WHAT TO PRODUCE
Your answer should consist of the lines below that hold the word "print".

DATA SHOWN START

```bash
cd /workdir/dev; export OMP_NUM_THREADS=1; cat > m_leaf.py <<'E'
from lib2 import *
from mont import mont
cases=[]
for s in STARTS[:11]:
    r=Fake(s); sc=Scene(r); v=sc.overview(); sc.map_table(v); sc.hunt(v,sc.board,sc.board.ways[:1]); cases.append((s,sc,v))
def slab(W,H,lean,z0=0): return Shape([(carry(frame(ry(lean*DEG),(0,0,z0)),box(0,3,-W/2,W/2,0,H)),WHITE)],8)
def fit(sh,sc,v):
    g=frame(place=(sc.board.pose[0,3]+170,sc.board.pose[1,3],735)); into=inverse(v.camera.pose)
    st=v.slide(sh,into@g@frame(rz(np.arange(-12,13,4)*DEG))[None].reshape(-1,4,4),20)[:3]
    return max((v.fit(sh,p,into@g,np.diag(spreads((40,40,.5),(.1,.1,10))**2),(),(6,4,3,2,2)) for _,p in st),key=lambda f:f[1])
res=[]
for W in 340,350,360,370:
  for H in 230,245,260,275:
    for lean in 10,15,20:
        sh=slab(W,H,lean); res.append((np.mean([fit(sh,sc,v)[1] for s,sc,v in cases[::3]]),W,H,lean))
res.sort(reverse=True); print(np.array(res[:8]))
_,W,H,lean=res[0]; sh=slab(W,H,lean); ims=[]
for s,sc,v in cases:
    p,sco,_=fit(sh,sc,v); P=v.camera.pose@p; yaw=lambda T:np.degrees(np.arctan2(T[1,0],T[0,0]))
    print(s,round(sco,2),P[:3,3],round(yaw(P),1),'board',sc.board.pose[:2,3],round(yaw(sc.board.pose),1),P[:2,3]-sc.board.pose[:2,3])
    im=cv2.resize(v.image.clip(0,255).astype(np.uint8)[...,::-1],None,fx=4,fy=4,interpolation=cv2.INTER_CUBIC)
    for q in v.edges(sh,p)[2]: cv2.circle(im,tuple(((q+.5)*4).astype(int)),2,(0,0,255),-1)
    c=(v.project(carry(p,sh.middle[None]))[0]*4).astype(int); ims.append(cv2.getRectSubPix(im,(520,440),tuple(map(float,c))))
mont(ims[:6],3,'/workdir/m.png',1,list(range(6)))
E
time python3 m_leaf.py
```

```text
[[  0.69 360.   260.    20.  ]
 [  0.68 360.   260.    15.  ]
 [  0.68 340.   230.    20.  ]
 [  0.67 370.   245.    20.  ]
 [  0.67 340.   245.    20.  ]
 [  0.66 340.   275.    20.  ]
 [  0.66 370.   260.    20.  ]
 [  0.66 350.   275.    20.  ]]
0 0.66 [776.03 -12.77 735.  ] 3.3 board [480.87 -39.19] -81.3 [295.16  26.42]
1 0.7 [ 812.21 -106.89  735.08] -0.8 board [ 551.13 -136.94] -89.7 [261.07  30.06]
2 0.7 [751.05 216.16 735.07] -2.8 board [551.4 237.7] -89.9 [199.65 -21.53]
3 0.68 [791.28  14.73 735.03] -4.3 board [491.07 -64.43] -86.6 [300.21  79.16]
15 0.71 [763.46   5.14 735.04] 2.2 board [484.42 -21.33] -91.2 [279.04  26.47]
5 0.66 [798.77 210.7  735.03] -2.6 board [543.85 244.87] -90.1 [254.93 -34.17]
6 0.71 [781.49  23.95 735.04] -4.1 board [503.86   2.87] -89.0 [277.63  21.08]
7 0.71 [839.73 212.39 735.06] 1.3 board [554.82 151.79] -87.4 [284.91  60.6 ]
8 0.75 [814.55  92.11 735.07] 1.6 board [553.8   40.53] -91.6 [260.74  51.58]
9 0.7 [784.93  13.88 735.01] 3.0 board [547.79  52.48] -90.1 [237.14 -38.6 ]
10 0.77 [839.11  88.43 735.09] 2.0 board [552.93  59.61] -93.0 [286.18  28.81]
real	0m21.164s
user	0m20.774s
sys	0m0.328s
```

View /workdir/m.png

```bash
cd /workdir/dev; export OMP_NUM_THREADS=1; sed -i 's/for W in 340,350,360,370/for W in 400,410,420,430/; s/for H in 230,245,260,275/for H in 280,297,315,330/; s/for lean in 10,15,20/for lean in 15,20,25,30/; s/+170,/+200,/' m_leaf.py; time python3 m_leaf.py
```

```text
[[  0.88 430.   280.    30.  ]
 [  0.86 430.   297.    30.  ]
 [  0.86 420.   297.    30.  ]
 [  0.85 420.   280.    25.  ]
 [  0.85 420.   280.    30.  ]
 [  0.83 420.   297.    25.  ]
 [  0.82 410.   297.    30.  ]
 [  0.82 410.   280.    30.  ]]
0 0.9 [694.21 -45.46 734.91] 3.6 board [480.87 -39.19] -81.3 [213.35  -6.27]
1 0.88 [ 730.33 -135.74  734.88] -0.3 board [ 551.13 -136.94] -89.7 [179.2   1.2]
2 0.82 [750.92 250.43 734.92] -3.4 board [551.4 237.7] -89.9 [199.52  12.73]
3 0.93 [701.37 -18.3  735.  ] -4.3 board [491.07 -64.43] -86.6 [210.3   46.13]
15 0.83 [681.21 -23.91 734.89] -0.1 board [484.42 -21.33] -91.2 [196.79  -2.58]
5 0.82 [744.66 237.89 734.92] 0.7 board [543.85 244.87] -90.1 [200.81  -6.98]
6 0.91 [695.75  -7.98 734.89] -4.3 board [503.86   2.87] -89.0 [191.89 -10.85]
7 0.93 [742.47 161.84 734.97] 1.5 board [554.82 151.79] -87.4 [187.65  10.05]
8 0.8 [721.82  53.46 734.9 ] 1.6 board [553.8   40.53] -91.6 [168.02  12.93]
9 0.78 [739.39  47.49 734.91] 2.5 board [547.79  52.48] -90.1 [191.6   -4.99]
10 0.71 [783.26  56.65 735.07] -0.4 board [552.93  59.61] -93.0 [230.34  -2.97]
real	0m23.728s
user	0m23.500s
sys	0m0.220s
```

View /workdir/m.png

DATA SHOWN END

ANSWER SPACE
res.sort(reverse=True); print(np.array(res[:8]))
    print(s,round(sco,2),P[:3,3],round(yaw(P),1),'board',sc.board.pose[:2,3],round(yaw(sc.board.pose),1),P[:2,3]-sc.board.pose[:2,3])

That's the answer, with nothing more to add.